Machine Learning — Look-ahead Bias
Understand the bias with a concrete example

The concept
In Data Science and Machine Learning, the look-ahead bias refers to a problem we could face and impact the performance of the model and predictions.
This bias is easy to understand but difficult to avoid because the model performance is often good during the training. So, you may see no visible issues.
In this article, I illustrate this bias with a simple example (build a supervised model to predict a product price). Afterward, we dive into explanations and tips to avoid it.
Example
To illustrate this bias, imagine you want to build a model to predict the price of a product. To train the model, you use a bunch of data such as:
- Product characteristics (The brand, weight, size, category of product)
- Historical data (Previous price, number of sales)

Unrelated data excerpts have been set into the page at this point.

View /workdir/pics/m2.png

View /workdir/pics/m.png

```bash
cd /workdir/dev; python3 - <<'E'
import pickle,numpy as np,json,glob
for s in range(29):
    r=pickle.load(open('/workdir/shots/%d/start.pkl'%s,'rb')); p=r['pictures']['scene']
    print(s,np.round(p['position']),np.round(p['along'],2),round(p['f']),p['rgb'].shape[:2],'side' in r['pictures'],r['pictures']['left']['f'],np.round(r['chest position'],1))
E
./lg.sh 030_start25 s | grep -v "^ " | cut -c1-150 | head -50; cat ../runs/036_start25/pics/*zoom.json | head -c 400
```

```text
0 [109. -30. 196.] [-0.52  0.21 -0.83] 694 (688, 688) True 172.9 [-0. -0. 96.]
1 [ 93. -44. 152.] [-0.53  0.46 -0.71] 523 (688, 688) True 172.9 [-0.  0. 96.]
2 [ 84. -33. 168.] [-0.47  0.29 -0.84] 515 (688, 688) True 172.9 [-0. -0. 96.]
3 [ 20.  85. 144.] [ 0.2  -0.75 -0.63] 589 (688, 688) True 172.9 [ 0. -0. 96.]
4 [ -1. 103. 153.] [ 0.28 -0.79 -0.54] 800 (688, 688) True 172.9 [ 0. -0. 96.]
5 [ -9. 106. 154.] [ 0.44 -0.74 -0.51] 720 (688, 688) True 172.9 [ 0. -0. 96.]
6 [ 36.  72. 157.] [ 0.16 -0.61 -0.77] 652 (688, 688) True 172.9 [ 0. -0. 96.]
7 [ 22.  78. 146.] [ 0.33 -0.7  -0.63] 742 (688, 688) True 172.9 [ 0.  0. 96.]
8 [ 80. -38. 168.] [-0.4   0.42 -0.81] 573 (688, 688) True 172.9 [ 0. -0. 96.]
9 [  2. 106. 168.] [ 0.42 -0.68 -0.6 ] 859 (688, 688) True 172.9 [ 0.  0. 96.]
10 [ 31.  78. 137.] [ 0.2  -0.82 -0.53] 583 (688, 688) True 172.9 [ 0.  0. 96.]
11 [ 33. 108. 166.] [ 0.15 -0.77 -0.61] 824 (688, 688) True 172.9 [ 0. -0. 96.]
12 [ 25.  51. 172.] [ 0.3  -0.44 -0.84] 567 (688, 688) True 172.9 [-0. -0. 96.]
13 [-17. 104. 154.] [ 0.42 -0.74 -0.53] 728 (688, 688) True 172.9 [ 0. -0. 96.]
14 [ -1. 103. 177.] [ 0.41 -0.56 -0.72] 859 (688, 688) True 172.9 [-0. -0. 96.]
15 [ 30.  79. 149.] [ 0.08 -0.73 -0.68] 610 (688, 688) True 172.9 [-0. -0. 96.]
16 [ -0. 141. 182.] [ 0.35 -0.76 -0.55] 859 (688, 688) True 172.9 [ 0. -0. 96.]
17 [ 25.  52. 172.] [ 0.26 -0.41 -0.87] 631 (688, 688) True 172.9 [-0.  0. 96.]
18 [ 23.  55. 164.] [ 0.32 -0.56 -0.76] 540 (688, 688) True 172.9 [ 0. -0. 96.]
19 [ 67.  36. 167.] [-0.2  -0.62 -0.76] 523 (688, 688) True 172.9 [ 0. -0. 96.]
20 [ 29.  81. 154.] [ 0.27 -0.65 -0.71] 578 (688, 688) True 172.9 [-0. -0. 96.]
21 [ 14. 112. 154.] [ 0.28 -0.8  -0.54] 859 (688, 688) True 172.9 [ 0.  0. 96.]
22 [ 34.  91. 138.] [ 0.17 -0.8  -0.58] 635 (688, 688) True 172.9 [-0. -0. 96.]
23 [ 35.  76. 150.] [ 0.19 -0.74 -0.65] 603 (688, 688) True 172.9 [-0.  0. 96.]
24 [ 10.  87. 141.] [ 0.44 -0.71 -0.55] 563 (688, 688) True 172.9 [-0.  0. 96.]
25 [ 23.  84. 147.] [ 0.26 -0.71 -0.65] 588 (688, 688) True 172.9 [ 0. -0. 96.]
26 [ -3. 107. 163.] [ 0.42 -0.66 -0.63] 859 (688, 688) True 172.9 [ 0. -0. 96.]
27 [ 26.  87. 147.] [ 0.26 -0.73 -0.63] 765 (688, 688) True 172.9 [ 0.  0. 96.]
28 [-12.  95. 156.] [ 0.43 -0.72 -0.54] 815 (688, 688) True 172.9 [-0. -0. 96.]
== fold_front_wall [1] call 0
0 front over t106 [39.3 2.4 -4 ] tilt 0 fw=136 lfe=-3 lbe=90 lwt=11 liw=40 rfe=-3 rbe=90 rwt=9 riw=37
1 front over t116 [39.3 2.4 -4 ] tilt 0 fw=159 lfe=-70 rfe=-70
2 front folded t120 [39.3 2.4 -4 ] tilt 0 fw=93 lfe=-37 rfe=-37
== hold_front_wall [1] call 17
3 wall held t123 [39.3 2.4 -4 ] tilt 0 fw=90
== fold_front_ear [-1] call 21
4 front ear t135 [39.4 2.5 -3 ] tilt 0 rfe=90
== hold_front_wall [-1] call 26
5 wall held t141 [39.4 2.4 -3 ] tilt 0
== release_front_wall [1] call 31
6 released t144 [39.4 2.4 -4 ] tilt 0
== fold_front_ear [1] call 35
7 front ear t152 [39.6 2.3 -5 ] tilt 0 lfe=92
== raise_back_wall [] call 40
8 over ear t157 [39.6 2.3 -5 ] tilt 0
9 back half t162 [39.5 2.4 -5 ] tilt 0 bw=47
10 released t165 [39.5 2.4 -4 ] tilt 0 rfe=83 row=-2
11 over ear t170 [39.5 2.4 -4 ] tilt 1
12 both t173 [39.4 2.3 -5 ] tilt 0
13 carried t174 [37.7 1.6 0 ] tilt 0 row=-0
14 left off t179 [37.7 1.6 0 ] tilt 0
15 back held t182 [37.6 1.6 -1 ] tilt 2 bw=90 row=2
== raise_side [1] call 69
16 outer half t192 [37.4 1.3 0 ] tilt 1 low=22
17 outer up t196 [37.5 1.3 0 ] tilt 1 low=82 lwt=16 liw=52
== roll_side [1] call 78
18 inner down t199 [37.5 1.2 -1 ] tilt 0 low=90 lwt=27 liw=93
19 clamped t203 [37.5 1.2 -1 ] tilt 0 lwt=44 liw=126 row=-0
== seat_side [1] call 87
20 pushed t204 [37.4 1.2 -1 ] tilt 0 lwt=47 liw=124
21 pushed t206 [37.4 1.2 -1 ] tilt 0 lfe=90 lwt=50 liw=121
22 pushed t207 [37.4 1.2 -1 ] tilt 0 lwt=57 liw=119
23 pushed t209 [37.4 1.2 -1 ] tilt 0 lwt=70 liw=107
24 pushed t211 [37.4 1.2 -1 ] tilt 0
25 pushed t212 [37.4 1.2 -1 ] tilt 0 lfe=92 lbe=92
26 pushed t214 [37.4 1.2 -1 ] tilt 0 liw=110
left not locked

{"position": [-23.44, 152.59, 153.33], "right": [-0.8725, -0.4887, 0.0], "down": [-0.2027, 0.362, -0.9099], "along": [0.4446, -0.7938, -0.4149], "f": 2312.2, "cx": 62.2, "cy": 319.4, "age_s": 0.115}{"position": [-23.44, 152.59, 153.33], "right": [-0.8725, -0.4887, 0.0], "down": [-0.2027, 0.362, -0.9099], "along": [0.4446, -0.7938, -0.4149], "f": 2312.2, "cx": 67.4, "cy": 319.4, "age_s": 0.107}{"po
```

- Geographical data (The country in which the product is sold, the region)
- Customers reviews
- Consumer Characteristics (Customer age, preference)
- Etc.
During the training phase, you gather all those data, make feature engineering and start to train your machine learning models.
Afterwards, you start to evaluate your model. For that, there is the test dataset (containing products never seen by the model). The test dataset contains the price, the variable we want to predict.
To evaluate the model, you give the model the variables of the products (size, weight, country, etc.), then verify with different metrics (R2, MSE, etc.) that its predictions are accurate. From this moment you are very happy, you obtain great results.
Those great results make you feel the model is perfect. But it may not be the case at all.
I dive into explanations of the bias below.
Explanations
After training the model, we evaluated it. For that, we give the model some data never seen before (brand, product size, weight, etc.)
The bias can happen when we train the model with data that will not be available when we make predictions.
At the time of the prediction, we assume we have data like weight, size, and brand. But for a new product (not even marketed), the customer reviews are not available.
The model has been trained with customer reviews, while this data is never available for new products. Here is the bias.
Prevent the bais
Ensure the features (variables) you use are information available up to the time of prediction. You can document your data preprocessing steps and feature engineering to ensure other team members or stakeholders can review and identify potential lookahead bias.
Notes
This bias may look obvious with a simple example, but it may become more challenging when dealing with hundreds of features (variables) and data.
We assume that we face this bias by building a supervised model with a static dataset, but there are other techniques like unsupervised and reinforcement learning, in which you may not face that bias because they can incorporate unknown data in the model without retraining it.